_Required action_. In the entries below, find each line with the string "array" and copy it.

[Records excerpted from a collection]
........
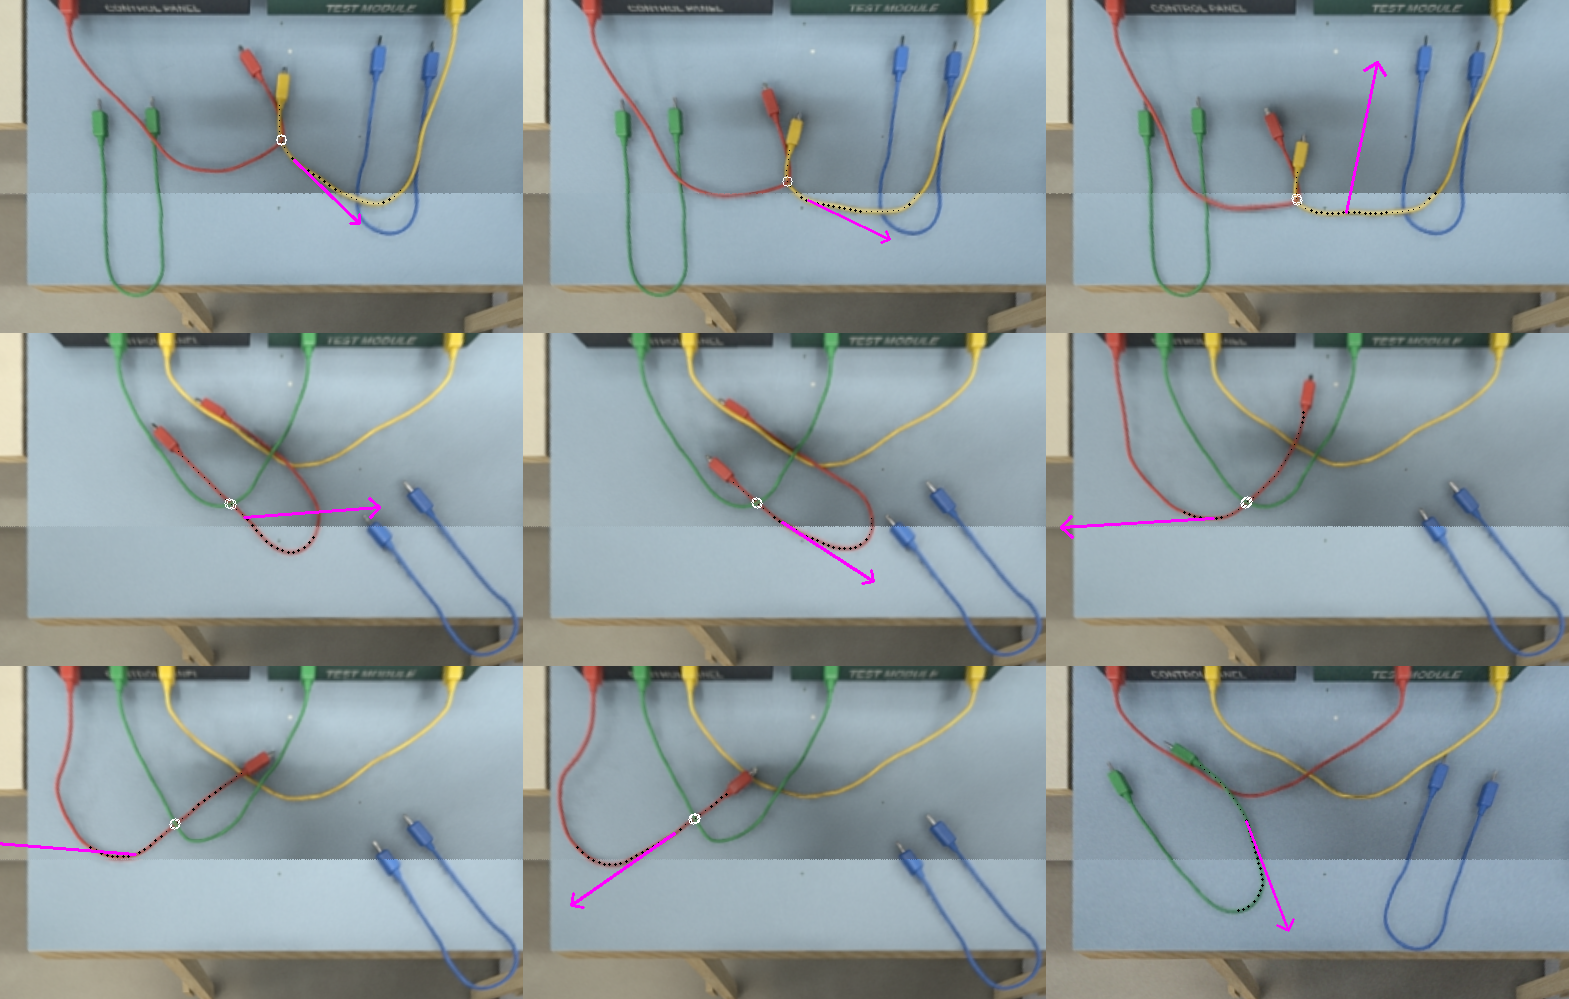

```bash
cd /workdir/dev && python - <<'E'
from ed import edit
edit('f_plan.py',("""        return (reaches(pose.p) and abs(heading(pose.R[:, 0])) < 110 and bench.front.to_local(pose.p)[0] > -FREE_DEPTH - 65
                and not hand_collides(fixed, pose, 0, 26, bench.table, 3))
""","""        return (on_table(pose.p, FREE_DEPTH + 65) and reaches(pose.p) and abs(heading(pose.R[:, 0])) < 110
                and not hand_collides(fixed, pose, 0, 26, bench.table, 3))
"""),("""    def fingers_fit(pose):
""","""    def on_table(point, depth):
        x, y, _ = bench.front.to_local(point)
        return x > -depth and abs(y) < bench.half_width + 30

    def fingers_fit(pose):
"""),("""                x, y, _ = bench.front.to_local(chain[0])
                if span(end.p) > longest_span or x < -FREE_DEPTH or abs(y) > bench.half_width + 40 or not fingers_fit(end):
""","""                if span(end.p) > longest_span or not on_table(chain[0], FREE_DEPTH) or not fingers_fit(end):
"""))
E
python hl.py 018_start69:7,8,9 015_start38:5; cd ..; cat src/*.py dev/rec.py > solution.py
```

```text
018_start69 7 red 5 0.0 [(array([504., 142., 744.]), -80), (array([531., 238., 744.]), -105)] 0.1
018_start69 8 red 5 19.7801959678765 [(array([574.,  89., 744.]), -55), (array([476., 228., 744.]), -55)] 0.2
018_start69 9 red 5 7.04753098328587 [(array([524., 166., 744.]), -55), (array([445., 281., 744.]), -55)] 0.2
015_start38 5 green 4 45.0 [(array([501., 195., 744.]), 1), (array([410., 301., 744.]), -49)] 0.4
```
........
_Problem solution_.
018_start69 7 red 5 0.0 [(array([504., 142., 744.]), -80), (array([531., 238., 744.]), -105)] 0.1
018_start69 8 red 5 19.7801959678765 [(array([574.,  89., 744.]), -55), (array([476., 228., 744.]), -55)] 0.2
018_start69 9 red 5 7.04753098328587 [(array([524., 166., 744.]), -55), (array([445., 281., 744.]), -55)] 0.2
015_start38 5 green 4 45.0 [(array([501., 195., 744.]), 1), (array([410., 301., 744.]), -49)] 0.4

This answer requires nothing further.